After joining the Quakes midway through the 2015 season, Pelosi made 12 appearances, including seven starts, and generally felt like he was playing the best soccer of his life.

Then the injury bug came back, this time in Pelosi’s other leg.

Pelosi suffered from chronic tendonitis in his left knee, and the injury wiped out his entire 2016 season. In 2017, he made four appearances with San Jose’s USL affiliate, but it was clear he wasn’t the same player he used to be, and that he never would be.

“It took the joy out of the game, you’re not explosive anymore, you’re playing with pain, you’re always constantly aware of your knee,” Pelosi said. “I was just physically and mentally drained and not doing well, and I was like, ‘I need to just call it and live my life,’ because there’s more to life than just soccer.”

Moving on

There’s an alternate timeline where Pelosi never breaks his leg the first time, and it took time to stomach that. Right before the game where the injury occurred, he was invited to a camp for the U.S. U-20 team, but Liverpool refused to let him leave.
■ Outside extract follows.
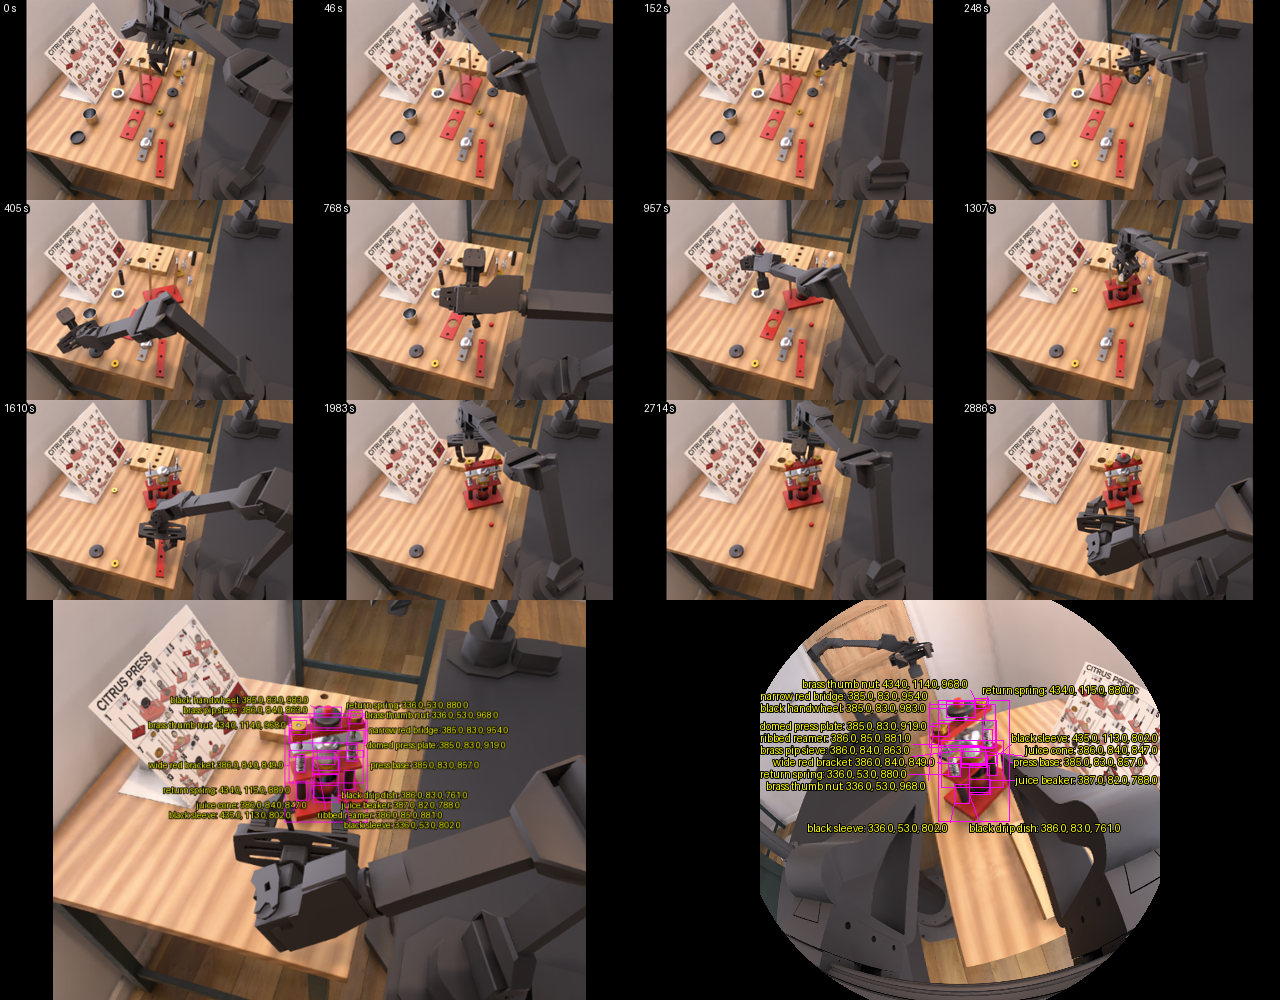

There’s always the thought that if the club had let him attend the camp, he never would have broken his leg and would have gone on to a much longer, more successful career.

But a significant part of Pelosi’s time in Park City has been about finding peace and moving on from what could have been. Life in the mountains has made him realize that there was always more to life than just soccer.

“I think as cheesy as it is, everything happened for a reason,” Pelosi said. “You know, where I am today, I’m happy where I am. It’s not easy what happened, and a lot of my friends are still playing at the high level. But I still get to enjoy soccer in my capacity, enjoying my life mountain biking and skiing.

“But yeah, you know, there was definitely a trajectory I would have been on if I didn’t break my leg, and I guess the sky was the limit for that.”